Smoke and Mirrors: The War on Drugs and the Politics of Failure
- Author: Dan Baum
- Subject: United States drug policy
- Genre: Non-fiction
- Publisher: Little, Brown and Company
- Publication place: United States
- Pages: 396
- ISBN: 978-0-316-08412-3

= Smoke and Mirrors: The War on Drugs and the Politics of Failure =

1996 book by Dan Baum

Smoke and Mirrors: The War on Drugs and the Politics of Failure is a 1996 book by journalist Dan Baum, a Wall Street Journal reporter.

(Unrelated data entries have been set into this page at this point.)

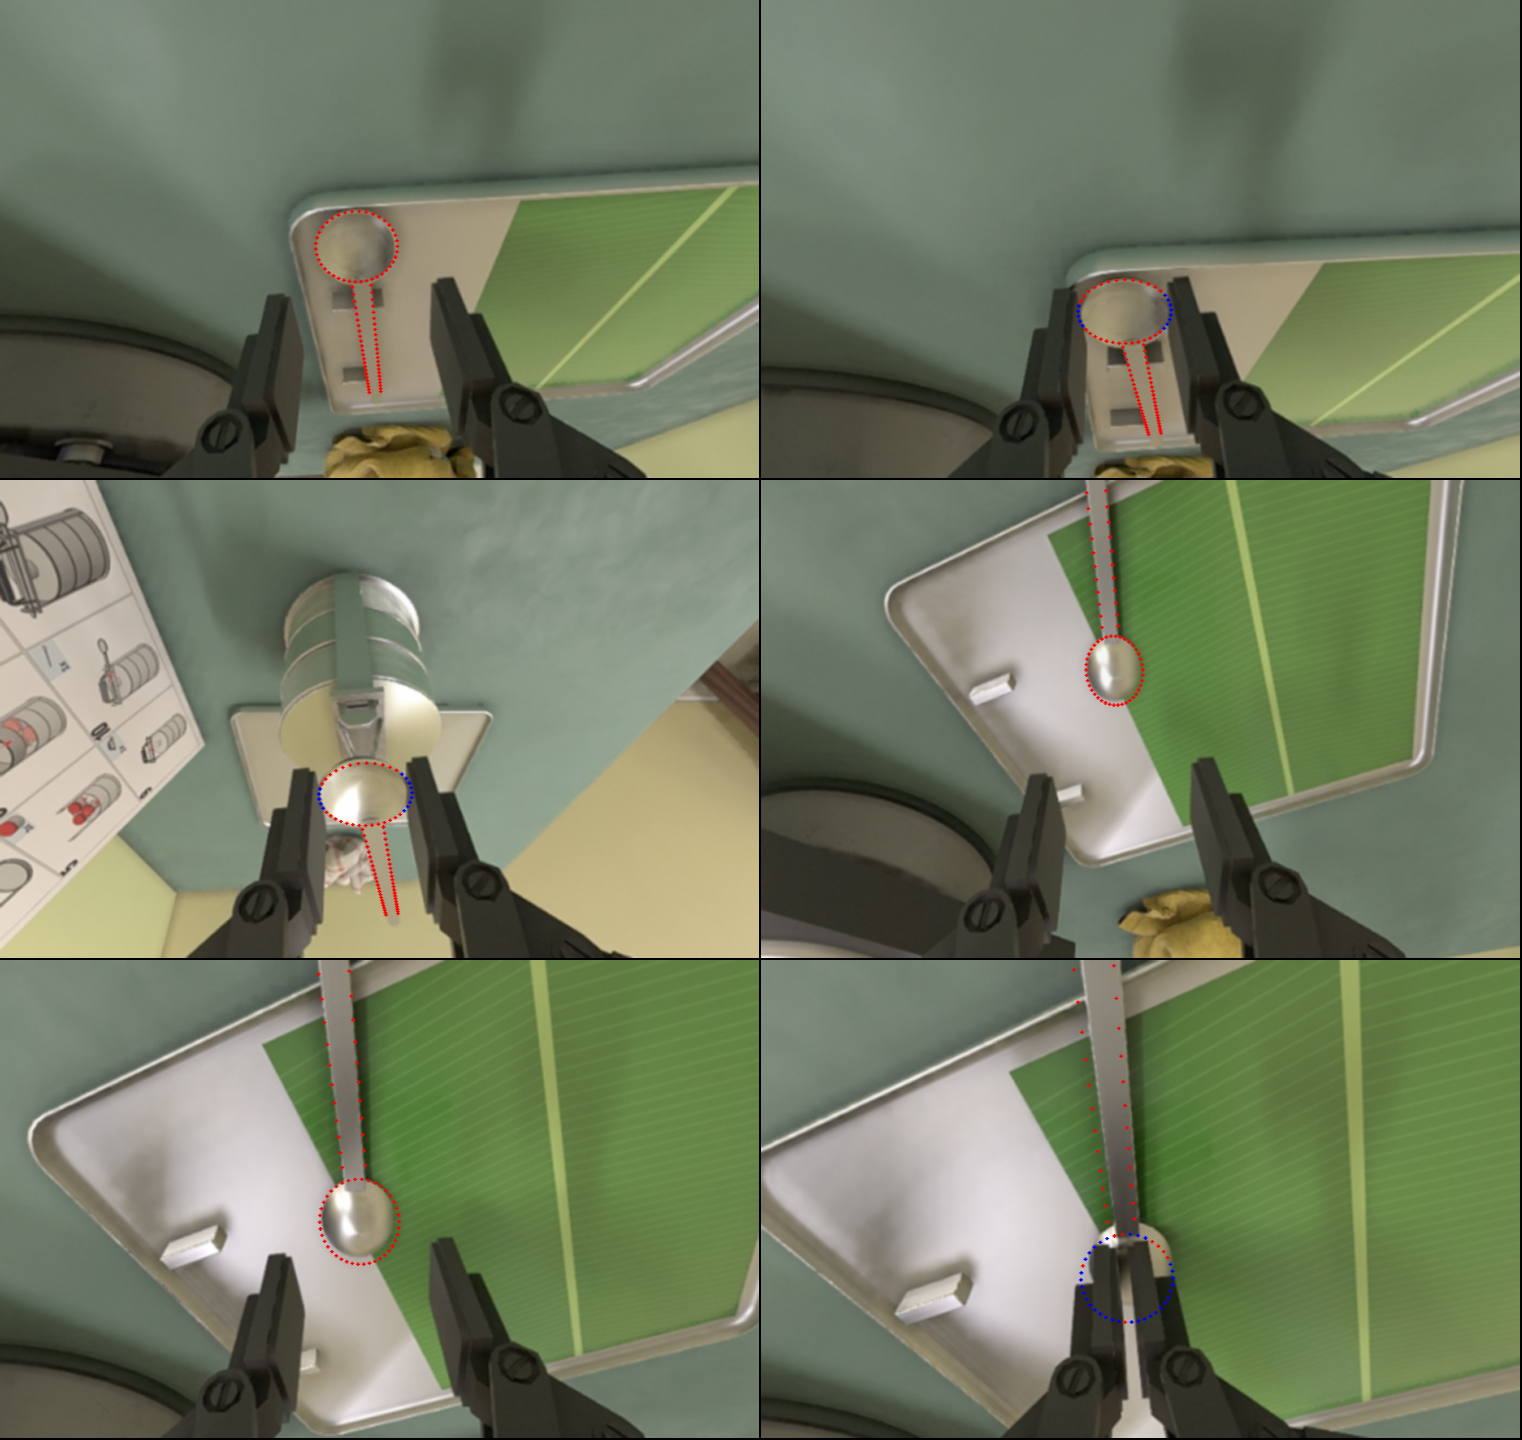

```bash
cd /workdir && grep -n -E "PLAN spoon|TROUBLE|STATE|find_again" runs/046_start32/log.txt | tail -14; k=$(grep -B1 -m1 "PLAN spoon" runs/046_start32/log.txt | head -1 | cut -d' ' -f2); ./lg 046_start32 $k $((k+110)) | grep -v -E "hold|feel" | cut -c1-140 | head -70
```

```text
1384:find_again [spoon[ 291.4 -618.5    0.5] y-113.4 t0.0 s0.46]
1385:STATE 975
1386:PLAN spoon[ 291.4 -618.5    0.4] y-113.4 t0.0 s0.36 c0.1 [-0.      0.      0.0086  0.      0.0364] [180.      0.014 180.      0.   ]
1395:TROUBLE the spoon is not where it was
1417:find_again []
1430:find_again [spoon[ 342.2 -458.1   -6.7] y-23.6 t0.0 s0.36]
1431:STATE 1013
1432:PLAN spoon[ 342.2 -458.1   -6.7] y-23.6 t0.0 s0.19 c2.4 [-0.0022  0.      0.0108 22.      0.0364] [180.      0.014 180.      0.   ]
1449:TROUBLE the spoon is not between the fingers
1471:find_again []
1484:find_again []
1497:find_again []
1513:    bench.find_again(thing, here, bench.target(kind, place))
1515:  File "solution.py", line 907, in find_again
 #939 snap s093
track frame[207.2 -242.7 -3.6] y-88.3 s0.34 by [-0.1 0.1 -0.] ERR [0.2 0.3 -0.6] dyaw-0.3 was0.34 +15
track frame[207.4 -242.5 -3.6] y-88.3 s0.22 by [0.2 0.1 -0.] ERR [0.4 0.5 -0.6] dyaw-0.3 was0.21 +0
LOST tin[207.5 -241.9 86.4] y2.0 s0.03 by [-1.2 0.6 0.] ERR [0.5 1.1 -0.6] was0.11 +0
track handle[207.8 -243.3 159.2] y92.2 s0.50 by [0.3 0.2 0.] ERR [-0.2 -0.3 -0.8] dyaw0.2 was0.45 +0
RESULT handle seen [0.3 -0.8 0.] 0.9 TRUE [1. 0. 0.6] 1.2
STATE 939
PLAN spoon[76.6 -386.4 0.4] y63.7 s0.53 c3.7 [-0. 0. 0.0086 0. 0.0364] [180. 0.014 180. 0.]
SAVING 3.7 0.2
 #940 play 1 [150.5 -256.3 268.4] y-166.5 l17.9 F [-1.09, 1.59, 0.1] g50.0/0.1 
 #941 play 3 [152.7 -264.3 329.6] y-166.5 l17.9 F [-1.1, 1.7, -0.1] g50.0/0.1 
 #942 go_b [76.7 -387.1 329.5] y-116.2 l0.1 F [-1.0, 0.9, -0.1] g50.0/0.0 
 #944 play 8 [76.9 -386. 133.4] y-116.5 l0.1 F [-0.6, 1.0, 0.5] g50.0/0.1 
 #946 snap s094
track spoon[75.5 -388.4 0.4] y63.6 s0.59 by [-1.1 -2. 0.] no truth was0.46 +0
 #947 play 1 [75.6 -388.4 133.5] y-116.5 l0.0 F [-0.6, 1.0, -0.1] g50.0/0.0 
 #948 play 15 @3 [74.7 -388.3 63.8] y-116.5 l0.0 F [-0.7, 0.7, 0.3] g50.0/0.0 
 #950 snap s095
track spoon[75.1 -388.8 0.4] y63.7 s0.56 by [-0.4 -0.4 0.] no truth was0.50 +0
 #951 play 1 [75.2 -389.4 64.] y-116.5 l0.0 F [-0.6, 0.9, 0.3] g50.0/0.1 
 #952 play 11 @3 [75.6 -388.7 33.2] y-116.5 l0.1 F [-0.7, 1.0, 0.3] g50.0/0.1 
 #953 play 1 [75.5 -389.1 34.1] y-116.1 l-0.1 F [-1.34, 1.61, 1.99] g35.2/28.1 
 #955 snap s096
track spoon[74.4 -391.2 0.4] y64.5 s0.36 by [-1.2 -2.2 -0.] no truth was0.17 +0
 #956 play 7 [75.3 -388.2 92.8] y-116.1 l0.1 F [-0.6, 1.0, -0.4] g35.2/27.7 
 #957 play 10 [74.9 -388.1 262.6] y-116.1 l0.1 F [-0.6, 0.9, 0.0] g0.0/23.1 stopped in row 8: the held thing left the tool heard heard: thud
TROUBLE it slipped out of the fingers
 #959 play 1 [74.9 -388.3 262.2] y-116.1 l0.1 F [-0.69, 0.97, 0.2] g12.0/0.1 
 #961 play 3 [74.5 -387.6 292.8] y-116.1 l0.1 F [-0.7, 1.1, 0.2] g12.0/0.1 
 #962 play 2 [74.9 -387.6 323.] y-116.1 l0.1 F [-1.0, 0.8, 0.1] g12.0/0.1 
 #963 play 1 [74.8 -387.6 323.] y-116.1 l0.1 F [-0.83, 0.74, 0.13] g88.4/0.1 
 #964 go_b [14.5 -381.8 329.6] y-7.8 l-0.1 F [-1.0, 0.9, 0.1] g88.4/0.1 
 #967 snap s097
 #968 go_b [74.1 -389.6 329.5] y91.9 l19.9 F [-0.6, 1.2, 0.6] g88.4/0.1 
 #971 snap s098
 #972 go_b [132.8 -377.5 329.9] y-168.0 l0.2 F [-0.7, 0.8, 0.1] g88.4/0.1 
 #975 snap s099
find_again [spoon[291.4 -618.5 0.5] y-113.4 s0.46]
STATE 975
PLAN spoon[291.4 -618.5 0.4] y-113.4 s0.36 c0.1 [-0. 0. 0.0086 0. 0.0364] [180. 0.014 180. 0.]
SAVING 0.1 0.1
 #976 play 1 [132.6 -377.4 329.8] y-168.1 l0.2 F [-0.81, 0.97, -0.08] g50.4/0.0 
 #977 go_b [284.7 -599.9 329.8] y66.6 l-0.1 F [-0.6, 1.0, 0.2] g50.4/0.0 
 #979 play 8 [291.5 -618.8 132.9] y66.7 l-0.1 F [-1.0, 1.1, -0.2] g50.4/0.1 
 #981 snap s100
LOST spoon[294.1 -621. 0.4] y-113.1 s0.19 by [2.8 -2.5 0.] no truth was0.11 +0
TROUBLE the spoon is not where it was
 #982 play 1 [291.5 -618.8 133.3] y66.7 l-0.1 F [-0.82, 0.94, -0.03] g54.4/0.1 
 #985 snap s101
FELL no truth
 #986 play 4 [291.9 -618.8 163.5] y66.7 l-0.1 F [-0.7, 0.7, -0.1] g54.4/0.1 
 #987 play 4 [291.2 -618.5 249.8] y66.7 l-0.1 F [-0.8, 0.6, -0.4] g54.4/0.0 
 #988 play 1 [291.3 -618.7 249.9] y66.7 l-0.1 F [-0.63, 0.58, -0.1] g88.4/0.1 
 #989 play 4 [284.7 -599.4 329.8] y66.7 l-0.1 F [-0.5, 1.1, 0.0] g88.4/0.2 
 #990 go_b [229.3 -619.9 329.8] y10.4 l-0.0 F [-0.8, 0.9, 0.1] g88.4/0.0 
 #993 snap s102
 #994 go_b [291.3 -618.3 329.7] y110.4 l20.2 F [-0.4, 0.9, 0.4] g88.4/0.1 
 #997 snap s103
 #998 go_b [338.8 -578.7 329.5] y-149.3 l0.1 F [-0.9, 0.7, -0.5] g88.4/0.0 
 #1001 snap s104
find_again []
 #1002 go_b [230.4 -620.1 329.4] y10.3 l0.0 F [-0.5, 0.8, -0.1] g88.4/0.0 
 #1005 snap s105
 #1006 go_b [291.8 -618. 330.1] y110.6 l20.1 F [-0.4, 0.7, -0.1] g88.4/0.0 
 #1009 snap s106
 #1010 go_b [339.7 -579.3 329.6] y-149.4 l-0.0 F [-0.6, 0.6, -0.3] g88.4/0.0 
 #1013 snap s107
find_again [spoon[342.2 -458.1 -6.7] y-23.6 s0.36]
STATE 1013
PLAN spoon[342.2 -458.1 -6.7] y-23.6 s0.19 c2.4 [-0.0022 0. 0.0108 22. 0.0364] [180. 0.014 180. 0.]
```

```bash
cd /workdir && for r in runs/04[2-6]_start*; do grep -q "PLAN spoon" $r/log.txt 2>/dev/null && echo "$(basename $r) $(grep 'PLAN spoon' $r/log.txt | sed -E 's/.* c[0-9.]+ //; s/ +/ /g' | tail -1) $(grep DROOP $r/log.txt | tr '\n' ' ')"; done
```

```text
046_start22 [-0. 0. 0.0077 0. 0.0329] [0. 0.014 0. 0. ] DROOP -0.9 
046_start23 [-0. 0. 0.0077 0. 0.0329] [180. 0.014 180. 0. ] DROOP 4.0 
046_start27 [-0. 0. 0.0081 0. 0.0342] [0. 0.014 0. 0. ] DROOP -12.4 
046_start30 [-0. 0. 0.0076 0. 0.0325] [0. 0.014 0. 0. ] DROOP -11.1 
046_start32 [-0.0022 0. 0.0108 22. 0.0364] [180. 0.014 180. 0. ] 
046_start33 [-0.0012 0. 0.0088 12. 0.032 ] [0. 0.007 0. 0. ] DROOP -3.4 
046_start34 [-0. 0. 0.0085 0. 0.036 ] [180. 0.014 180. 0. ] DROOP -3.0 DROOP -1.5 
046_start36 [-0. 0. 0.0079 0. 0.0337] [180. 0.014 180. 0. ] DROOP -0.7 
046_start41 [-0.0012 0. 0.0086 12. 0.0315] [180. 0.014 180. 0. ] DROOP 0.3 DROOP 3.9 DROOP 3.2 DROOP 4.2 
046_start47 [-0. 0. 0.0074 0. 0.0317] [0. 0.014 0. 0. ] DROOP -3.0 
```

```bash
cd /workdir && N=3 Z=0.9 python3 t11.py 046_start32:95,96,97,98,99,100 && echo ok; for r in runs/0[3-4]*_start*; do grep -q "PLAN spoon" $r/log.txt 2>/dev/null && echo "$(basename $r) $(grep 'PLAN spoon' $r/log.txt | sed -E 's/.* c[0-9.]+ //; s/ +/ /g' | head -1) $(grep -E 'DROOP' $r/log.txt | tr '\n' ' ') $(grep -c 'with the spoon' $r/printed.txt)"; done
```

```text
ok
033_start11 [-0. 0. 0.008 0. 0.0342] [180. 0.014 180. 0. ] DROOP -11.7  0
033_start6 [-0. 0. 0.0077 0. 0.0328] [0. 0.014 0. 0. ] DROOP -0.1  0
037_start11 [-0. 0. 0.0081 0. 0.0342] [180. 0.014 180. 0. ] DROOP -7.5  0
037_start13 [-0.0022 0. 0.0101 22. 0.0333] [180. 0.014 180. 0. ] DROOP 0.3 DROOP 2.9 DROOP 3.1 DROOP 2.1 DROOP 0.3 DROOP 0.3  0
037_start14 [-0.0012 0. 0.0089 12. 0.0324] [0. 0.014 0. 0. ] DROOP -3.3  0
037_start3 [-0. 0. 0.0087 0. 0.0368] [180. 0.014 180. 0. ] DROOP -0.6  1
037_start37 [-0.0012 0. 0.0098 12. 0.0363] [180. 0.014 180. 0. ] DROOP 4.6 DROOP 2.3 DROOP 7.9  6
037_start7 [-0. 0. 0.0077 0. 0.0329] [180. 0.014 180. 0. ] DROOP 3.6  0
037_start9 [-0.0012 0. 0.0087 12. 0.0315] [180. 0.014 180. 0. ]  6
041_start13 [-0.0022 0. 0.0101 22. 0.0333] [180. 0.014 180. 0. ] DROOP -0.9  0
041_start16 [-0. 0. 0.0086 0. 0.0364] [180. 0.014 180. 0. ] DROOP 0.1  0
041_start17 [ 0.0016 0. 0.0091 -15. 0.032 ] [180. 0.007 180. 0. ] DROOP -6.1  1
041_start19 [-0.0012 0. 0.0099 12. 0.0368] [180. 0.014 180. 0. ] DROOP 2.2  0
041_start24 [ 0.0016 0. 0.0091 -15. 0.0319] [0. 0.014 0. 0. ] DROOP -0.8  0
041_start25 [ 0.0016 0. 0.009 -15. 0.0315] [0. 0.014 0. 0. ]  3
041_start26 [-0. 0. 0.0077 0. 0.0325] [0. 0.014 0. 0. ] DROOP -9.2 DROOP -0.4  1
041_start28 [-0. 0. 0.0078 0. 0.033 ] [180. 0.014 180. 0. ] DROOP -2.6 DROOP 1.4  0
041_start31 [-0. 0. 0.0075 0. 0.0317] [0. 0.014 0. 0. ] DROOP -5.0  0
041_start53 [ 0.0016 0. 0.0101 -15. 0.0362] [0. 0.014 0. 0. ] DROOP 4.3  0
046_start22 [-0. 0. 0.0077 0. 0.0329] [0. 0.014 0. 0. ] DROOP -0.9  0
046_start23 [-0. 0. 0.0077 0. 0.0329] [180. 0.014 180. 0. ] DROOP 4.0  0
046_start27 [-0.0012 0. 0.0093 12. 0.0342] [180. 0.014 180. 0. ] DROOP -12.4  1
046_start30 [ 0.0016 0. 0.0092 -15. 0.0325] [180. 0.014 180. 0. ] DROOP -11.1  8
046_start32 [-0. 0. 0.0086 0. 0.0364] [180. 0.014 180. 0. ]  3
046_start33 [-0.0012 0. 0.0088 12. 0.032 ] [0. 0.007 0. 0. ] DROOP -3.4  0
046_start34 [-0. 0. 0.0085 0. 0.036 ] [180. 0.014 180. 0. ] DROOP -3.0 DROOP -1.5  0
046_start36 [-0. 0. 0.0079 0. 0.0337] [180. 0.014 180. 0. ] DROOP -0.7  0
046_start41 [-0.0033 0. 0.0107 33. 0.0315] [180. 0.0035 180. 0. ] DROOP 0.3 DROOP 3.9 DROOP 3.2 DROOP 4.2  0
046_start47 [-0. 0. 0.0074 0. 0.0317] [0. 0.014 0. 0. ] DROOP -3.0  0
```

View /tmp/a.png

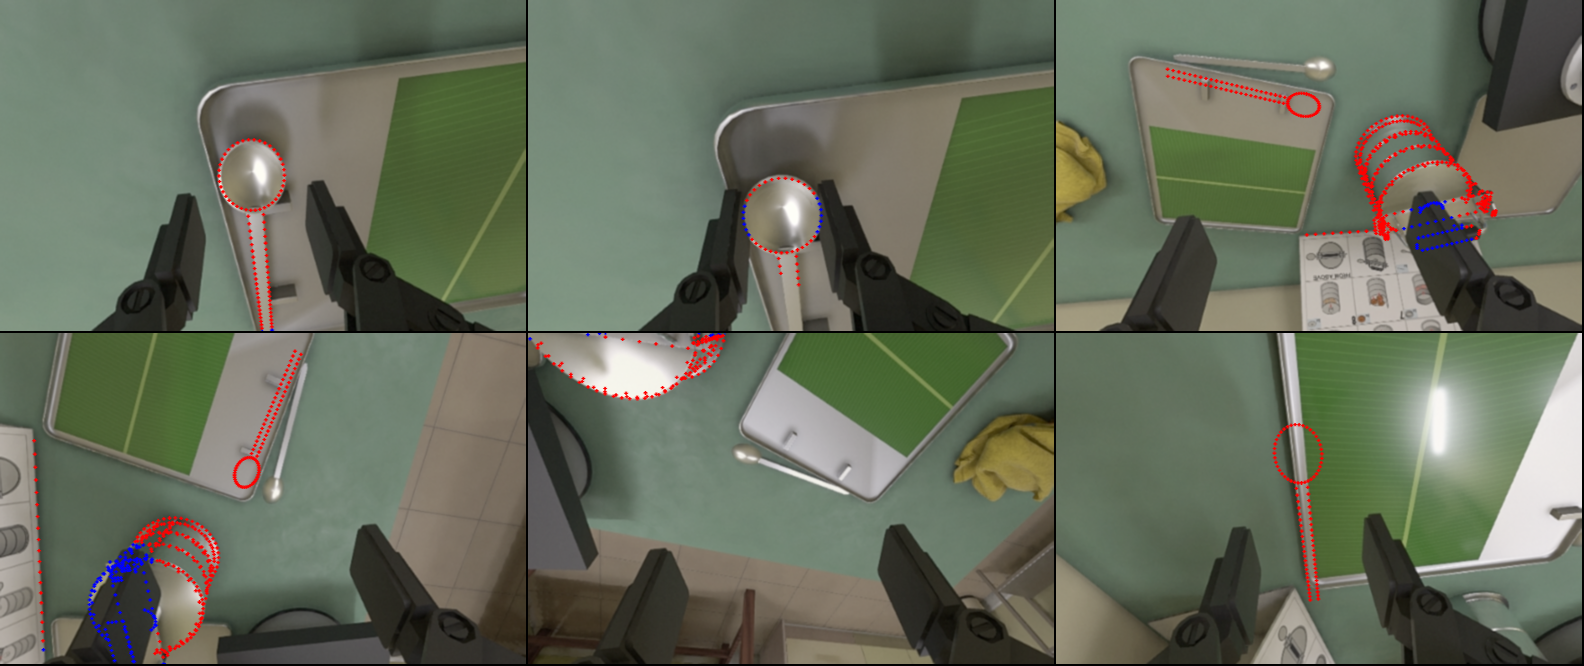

Among the topics considered are the perception of a national "drug problem" involving cannabis, leveraged by the Nixon Administration to launch the war on drugs, and later administrations' preoccupation with the phenomenon of the crack baby while failing to address other urgent prenatal health needs.

==Reception==
A New York Times review called the book a "devastating" critique of the war on drugs with "dozens of horror stories...illustrat[ing] the legal excesses to which the war on drugs waged by Washington over the past quarter-century has committed this country". A Los Angeles Times review said Baum shows how it "has been costly not only in national treasure–an estimated $120 billion spent during the Bush years alone–but also in the violence done to our courts, our cities and our civil liberties. And we have little to show for it." The Washington Post said it showed "Federal drug warriors continue to use pot [cannabis]-inflated statistics to leverage ever-greater sums of money in futile efforts to curb drug abuse through punishment" and resultant "all-out assault on constitutional protections against search and seizure, massive and indiscriminate incarceration and a disproportionate and ultimately embarrassing vendetta against young, black males."